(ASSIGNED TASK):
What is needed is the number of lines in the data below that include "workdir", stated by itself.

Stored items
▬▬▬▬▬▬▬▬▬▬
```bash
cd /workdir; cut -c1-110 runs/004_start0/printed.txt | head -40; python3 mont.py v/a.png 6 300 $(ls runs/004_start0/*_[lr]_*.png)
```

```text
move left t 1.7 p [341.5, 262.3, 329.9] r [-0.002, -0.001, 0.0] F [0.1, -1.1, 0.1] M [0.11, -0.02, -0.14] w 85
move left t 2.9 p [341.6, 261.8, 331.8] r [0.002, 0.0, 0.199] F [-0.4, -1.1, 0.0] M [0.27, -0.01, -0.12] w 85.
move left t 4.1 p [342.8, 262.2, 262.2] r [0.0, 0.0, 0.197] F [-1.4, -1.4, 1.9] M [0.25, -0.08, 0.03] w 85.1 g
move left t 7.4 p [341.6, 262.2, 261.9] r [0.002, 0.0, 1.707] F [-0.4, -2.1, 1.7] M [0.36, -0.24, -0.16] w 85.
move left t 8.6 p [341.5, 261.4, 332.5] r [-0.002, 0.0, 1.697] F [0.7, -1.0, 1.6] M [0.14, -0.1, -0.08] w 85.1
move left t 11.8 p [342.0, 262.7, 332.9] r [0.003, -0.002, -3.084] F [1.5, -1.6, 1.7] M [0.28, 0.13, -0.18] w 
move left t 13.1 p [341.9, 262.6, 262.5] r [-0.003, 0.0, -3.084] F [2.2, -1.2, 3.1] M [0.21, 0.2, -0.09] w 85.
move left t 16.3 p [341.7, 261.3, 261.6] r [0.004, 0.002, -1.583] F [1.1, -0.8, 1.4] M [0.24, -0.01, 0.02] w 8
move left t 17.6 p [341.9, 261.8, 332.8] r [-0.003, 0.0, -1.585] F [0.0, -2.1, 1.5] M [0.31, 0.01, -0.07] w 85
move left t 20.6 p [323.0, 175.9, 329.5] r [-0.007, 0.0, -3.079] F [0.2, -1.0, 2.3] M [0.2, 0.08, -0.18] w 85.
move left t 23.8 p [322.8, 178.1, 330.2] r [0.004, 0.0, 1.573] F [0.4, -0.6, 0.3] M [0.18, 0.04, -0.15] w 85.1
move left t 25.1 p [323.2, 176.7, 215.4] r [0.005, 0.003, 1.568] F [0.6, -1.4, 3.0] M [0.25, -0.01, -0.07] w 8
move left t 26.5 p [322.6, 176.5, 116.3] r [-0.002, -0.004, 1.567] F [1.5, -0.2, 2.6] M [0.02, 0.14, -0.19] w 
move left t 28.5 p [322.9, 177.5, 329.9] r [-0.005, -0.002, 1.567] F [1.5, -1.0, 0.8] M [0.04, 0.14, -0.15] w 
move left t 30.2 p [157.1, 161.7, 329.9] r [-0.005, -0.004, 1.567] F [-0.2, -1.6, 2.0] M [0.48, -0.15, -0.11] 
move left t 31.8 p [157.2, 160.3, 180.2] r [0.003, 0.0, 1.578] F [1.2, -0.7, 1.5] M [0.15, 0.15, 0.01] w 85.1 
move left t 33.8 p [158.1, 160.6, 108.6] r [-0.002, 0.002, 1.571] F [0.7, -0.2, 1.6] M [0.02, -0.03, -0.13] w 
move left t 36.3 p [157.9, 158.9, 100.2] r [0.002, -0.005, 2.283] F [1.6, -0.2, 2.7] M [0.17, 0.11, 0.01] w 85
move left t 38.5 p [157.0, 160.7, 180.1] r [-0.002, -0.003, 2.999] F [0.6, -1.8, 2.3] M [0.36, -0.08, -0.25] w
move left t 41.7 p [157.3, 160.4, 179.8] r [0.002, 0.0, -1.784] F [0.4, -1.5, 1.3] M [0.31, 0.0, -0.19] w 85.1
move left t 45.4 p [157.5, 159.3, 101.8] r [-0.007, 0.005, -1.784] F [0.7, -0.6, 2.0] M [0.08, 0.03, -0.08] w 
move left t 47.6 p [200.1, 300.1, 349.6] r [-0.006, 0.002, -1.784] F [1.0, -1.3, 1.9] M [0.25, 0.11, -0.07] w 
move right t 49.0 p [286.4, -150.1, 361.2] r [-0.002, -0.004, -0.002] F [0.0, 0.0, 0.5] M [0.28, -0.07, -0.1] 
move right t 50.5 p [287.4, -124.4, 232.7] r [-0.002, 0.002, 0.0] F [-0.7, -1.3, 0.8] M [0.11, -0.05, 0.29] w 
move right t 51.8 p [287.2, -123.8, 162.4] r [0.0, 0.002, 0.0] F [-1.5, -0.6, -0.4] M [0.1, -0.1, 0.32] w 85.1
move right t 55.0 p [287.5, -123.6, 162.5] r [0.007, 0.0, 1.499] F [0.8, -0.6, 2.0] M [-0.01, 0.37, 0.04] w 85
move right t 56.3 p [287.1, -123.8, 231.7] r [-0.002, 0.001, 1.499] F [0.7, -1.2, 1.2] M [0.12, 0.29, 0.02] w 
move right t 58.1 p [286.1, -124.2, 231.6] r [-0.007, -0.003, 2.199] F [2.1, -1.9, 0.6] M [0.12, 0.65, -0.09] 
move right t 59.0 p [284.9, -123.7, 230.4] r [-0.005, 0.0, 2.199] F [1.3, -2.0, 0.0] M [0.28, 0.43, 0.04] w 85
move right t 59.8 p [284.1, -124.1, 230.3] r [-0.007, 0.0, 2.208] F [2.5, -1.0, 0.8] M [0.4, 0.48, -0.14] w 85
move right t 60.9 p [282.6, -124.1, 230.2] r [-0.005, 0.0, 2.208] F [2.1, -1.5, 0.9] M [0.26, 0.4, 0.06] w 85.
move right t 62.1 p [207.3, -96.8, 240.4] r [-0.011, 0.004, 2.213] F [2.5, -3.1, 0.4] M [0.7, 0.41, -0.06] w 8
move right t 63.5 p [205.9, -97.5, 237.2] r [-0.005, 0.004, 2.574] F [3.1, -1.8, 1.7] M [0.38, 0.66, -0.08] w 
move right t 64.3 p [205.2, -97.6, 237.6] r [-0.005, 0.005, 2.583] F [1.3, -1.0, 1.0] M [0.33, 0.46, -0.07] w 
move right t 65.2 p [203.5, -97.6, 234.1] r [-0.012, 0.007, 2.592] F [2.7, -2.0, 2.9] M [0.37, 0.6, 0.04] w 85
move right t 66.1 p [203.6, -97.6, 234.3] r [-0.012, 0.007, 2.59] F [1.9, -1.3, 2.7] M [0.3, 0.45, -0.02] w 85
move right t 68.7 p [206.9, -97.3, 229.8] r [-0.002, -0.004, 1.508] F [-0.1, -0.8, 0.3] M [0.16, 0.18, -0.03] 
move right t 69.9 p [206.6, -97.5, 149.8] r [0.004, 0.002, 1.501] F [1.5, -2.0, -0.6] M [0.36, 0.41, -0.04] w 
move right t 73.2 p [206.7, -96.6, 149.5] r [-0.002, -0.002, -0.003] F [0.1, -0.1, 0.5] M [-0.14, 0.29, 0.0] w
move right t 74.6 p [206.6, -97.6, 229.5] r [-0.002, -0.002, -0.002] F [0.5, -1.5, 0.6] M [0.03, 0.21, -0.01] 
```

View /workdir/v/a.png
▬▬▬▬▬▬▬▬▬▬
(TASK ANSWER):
2